First impressions animating SVGs with CSS3 keyframes


Having just finished my first attempt at SVG/CSS keyframe animation I thought I would share some of the pros and cons of my experience.

The Concept

If you are reading this in early 2015 you would be greeted on the front page of this site with the above happily animated characters. These characters represent four technologies (HTML5, Android, IOS and Javascript) along with a bulbous headed version of yours truly. They each slowly shift around in slightly different ways to express a little personality without becoming overly annoying.

Drawing the characters

All the characters were drawn in Sketch. While Sketch is a wonderful vector drawing tool I did experience a few gotcha’s when exporting SVGs to the browser.

  1. Blending modes don’t render.
    On the Apple character I was using a overlay blending mode on the left side of the character to change its colors. When I viewed the SVG in the browser it ended up showing as a solid shape. The fix was to redraw the character without the overlay.
  2. Don’t use the radius slider.
    For the android character’s arms I used a normal rectangular object with Sketch’s radius slider to round out the corners. When rendered in the browser the corners lost their rounded shape and where instead squared off. To get rounded corners I had to instead use the “rounded corner rectangle” object.
    Sketch rendering issues
  3. Flatten boolean based objects.
    Shapes created from boolean operations were flattened to make the shapes as simple as possible.

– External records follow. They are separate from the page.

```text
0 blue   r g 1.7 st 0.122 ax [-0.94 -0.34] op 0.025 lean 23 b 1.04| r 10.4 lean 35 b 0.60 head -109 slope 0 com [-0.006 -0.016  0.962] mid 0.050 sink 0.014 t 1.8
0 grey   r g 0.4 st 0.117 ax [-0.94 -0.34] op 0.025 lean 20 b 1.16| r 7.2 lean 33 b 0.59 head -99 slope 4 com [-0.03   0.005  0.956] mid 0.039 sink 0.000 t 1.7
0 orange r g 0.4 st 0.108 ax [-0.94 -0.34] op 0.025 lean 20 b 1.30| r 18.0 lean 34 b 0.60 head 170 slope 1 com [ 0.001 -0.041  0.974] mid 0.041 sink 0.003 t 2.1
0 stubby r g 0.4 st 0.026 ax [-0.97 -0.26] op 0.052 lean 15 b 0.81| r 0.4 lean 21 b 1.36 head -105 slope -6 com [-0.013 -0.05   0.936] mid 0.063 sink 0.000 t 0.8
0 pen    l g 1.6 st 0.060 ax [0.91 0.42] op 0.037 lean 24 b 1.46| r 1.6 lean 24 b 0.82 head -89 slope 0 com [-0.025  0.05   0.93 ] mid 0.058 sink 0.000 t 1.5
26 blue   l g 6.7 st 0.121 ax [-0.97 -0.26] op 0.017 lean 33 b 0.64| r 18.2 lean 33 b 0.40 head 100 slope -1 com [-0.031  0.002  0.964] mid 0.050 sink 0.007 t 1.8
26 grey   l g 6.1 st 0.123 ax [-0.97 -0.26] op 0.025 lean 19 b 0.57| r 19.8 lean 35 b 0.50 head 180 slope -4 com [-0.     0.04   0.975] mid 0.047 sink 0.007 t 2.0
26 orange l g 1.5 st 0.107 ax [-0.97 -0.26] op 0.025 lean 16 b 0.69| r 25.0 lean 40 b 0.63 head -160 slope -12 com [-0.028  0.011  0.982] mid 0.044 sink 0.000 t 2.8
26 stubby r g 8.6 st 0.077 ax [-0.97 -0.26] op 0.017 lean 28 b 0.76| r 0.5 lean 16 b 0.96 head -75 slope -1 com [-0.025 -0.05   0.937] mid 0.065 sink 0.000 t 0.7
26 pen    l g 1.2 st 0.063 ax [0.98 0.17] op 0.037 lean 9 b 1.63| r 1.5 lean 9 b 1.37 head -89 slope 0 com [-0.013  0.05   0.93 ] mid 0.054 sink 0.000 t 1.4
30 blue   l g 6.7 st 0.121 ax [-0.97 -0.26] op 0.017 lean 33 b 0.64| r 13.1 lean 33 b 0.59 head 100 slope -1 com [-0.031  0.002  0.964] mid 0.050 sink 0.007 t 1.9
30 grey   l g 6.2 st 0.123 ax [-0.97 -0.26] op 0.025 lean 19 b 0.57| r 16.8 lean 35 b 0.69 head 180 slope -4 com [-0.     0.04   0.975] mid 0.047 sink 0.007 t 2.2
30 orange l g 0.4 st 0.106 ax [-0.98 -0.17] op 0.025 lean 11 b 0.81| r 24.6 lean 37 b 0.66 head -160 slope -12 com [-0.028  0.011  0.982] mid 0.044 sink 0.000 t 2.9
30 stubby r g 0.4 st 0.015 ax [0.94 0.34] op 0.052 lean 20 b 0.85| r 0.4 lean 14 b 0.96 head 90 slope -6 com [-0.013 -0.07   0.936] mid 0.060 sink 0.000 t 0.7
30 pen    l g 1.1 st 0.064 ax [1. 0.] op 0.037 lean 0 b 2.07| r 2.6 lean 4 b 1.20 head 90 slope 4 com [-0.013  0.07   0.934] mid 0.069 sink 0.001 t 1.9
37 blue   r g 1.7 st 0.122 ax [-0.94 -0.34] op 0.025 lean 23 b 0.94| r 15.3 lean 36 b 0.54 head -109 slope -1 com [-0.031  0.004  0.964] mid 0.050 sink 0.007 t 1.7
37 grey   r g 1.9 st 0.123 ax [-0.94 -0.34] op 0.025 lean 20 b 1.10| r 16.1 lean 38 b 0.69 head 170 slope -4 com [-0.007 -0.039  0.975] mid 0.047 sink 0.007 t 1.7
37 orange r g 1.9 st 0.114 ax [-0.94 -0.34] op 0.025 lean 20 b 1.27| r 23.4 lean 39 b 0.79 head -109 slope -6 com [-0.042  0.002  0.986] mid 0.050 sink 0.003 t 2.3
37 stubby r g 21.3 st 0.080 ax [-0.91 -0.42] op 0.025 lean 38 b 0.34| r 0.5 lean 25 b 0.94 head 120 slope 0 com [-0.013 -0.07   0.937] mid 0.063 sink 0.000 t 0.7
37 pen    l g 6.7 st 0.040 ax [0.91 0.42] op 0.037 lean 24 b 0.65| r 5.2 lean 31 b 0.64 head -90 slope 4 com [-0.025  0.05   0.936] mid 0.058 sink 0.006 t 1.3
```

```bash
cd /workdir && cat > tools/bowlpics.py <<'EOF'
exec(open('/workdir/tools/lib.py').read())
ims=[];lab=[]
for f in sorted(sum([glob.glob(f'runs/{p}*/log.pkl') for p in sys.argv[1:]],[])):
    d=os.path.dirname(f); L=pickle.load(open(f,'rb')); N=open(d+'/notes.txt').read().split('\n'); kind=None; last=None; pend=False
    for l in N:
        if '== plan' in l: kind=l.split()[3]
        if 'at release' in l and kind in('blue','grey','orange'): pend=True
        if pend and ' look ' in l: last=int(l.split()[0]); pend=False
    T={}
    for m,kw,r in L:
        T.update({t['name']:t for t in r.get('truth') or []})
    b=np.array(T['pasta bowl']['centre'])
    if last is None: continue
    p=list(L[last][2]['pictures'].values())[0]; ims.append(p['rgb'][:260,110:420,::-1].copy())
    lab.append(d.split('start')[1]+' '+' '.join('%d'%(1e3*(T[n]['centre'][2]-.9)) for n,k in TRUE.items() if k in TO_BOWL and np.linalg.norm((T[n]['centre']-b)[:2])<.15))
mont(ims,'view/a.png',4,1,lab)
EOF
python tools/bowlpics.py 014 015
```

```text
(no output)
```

I’m not sure if this step was necessary but thought it might help reduce the objects complexity.

Optimizing the SVGs

After exporting the final SVG from Sketch I used SVG Cleaner to remove all the cruft and diminish the final file size.

SVG Cleaner UI

I had also experimented with the site SVG Optimiser but found SVG Cleaner did a significantly better job of reducing the size of the file. Check out the file size comparison:

SVG Cleaner: 34.2KB => 14.9KB (-43.49%)
SVG Optimiser: 34.2KB => 32 KB

Embedding the SVG

For this project I decided to use in-line SVGs, meaning that the SVG is placed directly inside the HTML file. This method allows the SVG to become part of the DOM and directly manipulated through external style sheets and Javascript. I have been trying to get the more preferred <object> tag to work, but haven’t yet had much success. Although the SVG shows up, I was not able to use CSS to style anything other then the size. The great advantage when using the <object> tag is that you can provide a fall-back image to older browsers that don’t support SVGs.

Firefox and Internet Explorer Woes

Setting up and using keyframe animations in Webkit based browsers was smooth and event free. Everything worked just as it was suppose to. Firefox on the other hand gave me some headaches and forget about IE, it still remains sadly behind in standards implementation.

The first issue I had with Firefox was that it didn’t correctly respect the “transform-origin” property. To get the characters head to rotate properly the rotation point must be moved from its default position at the center of the group to the bottom center of the group.


Firefox appears to keep the origin in the center of the group no matter what I tried. I’m hoping there is an obvious solution I’m overlooking. I ended up just overriding the default keyframe animation with Firefox prefixes to minimized the amount of rotation. While not great, the rotation is much less awkward.

The bigger issue I had in Firefox was that using keyframes in the animation caused my computer’s CPU to spike over 50%. A search on Stack Overflow showed that Firefox has a known issue with keyframes. While I did read another post that said this behavior has been fixed, my personal experience so far seems to be that Firefox still requires additional optimization.

Since this was a personal project I have to admit defeat trying to get the animations to work correctly in IE. In IE the SVG is visible, but none of the keyframes work, all the characters can do is blink. Another oddity is that while all the other browsers out there use the “width” property to size the SVG, IE uses “height” and won’t accept percentage. Instead it would only size correctly when I explicitly specified the height, which in turn broke its ability to be responsive. Arggh! IE 11 doesn’t support conditional statements anymore so the only way around this whole debacle was to go nuclear and use Javascript to detect if it was IE, then attach a class of “IE” to the SVG so it could be styled differently. I know browser sniffing is an ugly hack but here is the code I used:


Overall I am very happy with the results. Like everything new there is a learning curve and I can see that my issues with Firefox and IE will need additional research. However, count me in as an official fan of SVGs! I want to do a lot more with these little wonders in the near future so expect more tests to come.